Holder tells Muslims that FBI terror stings aren’t ‘entrapment’

U.S. Attorney General Eric Holder told the group Muslim Advocates on Friday that a recent spate of FBI terror stings are not "entrapment." In other words, federal agents did not entice nonviolent people to plot attacks, he said.

"Those who characterize the FBI's activities in this case as 'entrapment' simply do not have their facts straight or do not have a full understanding of the law," Holder told the group in San Francisco, according to the AP. The stings have recently produced arrests in Oregon, Chicago, Dallas and Washington, D.C.
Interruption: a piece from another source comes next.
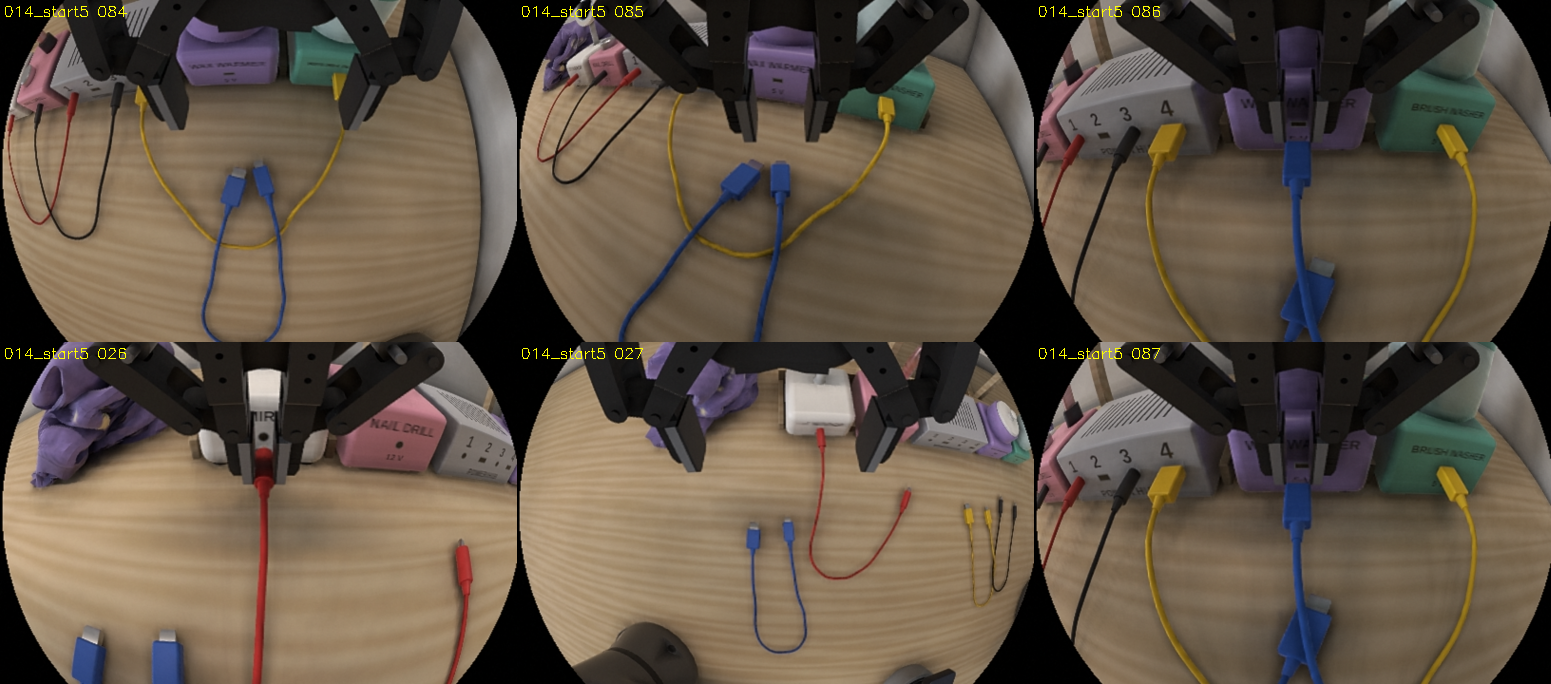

The stings usually revolve around an FBI informant who befriends a suspect whom authorities believe is inclined to violence. In some cases, the informants themselves draw scrutiny; defense authorities have argued that their unorthodox methods coax nonviolent people into plotting attacks. One FBI informant and convicted forger so troubled a mosque in Southern California with his jihadist talk while digging for terror-minded members that the Irvine group got a restraining order against him. The Justice Department subsequently dropped its case against a member of the mosque who agreed to blow up buildings on tape.

The entrapment defense has never worked in a U.S. terror case.

"We have very serious concerns about FBI surveillance tactics that are used. We believe that law enforcement has an important job to protect us as a country, but they should do so mindful of the rules of justice and fairness that are at the core of our criminal justice system," the executive director of Muslim Advocates, Farhana Khera, told the AP.

Despite all this sparring over law enforcement methods, Holder received a standing ovation at the end of his speech.